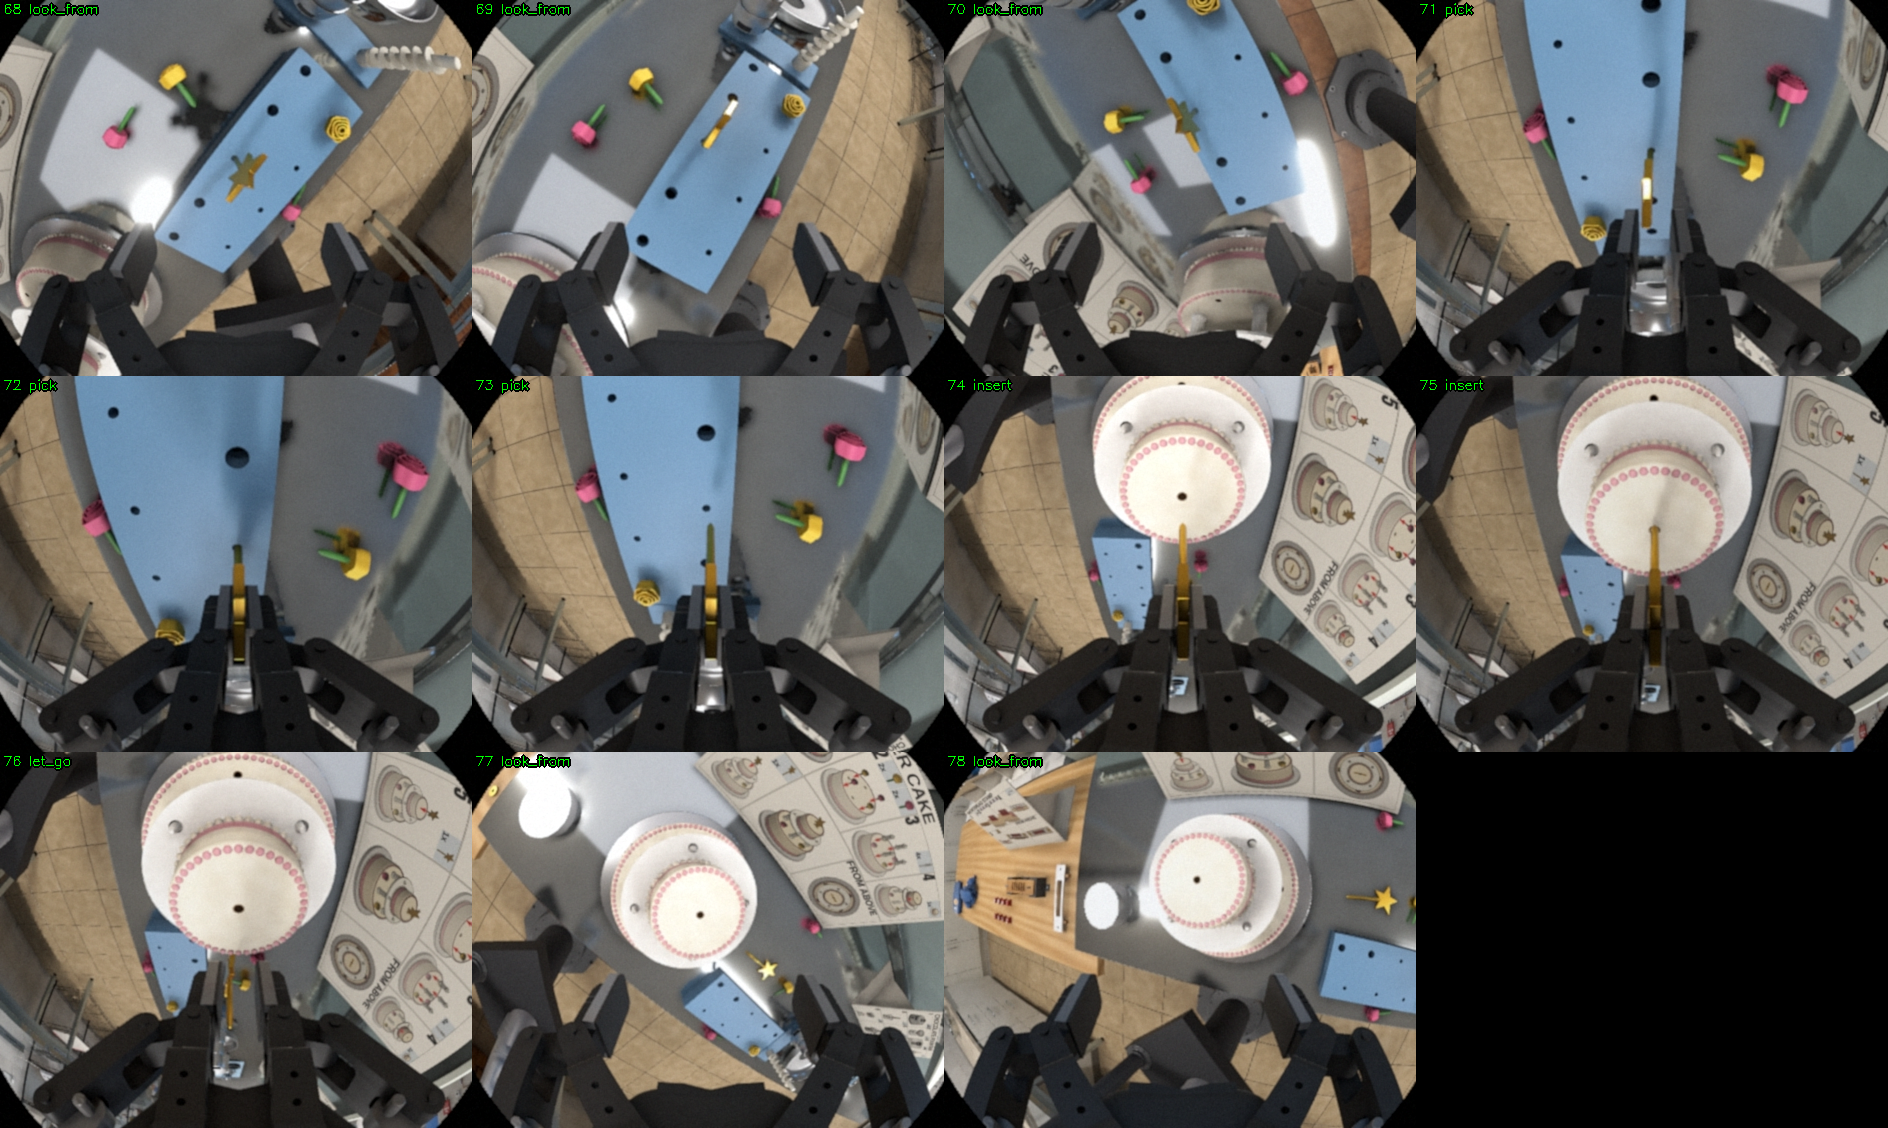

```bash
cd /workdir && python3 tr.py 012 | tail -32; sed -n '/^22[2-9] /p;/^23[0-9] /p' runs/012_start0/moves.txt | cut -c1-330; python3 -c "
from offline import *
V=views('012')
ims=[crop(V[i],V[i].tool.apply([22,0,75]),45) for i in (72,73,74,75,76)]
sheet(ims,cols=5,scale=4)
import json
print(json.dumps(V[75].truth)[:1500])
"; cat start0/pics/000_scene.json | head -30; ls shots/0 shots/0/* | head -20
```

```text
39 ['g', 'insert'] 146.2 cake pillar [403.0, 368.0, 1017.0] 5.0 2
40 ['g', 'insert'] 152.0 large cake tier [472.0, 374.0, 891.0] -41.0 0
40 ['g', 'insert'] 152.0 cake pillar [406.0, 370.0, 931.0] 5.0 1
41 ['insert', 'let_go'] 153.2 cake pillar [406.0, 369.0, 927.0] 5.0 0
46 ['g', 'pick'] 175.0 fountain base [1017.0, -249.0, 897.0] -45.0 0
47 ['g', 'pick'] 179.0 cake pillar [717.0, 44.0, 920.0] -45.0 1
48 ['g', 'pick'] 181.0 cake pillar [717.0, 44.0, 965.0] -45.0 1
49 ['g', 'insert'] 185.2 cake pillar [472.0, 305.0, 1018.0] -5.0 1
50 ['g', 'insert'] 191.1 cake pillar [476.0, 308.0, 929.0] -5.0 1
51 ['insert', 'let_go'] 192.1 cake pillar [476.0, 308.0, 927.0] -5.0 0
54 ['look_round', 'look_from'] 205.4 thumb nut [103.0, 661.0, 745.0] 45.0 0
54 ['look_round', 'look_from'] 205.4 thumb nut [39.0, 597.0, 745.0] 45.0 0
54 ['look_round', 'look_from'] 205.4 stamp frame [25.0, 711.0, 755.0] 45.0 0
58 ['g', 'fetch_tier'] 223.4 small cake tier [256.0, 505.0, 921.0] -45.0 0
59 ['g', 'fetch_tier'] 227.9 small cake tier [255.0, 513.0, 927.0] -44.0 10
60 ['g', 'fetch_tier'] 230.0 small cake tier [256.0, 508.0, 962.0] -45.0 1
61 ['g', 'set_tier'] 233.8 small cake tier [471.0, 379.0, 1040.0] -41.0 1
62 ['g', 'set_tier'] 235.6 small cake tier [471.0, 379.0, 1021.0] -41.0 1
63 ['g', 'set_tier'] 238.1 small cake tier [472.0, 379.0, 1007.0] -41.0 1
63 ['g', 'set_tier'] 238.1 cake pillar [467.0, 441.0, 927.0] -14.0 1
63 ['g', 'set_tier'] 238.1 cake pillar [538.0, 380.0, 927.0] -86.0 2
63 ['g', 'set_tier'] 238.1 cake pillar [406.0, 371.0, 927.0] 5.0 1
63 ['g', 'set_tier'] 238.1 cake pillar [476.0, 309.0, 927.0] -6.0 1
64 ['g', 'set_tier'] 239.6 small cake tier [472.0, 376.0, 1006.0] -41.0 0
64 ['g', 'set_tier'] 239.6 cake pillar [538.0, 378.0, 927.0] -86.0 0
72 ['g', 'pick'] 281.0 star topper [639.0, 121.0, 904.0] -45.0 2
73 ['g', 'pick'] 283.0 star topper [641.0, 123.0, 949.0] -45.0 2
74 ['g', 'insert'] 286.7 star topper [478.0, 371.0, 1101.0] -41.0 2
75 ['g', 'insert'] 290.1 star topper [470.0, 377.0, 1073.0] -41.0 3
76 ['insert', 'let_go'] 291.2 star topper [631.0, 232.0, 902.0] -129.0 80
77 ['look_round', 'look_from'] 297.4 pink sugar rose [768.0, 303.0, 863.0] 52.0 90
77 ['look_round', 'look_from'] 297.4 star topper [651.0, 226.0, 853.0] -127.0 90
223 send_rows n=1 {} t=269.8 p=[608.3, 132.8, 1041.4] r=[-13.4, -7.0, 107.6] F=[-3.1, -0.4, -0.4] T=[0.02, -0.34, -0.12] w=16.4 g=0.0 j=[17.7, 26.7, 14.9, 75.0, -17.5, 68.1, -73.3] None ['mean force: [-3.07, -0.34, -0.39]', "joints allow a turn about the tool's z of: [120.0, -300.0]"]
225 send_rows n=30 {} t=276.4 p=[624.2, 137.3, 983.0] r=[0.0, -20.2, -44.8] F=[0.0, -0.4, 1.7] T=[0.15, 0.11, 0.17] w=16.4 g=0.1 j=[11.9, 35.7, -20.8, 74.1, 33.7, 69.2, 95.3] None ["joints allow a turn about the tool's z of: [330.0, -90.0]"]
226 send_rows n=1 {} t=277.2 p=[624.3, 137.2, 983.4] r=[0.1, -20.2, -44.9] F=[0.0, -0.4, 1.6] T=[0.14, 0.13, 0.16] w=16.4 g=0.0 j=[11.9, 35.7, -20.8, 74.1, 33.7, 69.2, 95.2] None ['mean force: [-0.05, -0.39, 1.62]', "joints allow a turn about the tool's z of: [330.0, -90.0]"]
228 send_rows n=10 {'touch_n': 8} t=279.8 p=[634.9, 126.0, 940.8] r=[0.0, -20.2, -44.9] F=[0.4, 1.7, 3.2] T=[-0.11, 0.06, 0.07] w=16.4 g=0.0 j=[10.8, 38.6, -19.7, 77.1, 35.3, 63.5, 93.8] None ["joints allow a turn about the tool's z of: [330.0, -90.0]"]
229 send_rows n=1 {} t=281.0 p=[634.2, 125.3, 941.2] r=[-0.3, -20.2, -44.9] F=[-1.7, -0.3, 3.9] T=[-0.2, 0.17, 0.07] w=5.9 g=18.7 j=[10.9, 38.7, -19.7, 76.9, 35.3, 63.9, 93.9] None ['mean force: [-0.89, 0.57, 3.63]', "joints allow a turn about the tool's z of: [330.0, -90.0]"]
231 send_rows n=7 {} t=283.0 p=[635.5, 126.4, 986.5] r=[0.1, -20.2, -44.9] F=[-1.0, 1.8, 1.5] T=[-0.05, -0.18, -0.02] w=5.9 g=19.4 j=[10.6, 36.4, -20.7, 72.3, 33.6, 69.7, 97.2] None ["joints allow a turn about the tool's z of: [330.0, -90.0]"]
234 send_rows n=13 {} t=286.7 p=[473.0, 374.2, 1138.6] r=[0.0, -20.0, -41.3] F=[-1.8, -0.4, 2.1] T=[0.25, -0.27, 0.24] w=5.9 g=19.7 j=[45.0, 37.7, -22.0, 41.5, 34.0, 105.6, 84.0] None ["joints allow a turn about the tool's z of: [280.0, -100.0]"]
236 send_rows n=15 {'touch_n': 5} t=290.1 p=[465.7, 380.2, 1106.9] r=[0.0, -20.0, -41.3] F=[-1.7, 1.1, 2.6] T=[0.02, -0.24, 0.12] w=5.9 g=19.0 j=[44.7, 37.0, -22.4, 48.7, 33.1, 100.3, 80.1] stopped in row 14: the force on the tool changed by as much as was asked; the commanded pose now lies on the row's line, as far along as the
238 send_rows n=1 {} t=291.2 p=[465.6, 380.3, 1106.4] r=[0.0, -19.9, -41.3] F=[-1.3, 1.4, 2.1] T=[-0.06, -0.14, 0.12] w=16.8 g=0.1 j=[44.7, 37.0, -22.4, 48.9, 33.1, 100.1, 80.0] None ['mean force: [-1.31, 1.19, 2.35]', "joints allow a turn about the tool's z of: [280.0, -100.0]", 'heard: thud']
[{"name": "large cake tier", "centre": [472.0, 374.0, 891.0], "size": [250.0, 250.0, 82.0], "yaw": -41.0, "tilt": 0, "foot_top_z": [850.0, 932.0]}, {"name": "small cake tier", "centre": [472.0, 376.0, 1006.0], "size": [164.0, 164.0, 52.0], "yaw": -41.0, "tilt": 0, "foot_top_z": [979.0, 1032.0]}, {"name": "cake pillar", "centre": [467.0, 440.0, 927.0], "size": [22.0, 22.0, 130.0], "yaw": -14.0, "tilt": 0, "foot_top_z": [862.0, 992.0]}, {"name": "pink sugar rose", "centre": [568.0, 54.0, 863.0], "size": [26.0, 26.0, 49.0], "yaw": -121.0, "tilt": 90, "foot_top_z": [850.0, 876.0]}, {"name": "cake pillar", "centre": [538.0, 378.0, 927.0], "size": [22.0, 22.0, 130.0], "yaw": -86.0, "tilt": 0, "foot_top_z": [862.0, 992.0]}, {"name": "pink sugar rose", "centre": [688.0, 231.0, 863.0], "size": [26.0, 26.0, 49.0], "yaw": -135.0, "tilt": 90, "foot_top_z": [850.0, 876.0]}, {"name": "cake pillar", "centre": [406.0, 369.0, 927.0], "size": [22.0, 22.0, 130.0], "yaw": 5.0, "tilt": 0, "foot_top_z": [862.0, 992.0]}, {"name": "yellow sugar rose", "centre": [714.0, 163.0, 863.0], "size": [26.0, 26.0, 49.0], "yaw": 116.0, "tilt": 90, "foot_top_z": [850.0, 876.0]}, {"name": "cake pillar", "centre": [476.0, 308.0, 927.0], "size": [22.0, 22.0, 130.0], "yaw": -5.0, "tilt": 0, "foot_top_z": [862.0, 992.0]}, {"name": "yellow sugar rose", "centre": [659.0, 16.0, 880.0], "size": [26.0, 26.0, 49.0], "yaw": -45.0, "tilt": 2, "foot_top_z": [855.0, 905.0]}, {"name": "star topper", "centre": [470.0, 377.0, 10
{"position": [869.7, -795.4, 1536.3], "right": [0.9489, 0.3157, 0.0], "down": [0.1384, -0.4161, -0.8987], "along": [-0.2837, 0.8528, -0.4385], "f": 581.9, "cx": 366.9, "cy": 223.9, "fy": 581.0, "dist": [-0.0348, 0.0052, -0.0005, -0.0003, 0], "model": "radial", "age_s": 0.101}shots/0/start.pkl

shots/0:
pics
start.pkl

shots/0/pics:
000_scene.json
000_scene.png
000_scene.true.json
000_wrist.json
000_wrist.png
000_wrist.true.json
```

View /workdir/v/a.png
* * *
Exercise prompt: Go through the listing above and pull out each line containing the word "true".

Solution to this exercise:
000_scene.true.json
000_wrist.true.json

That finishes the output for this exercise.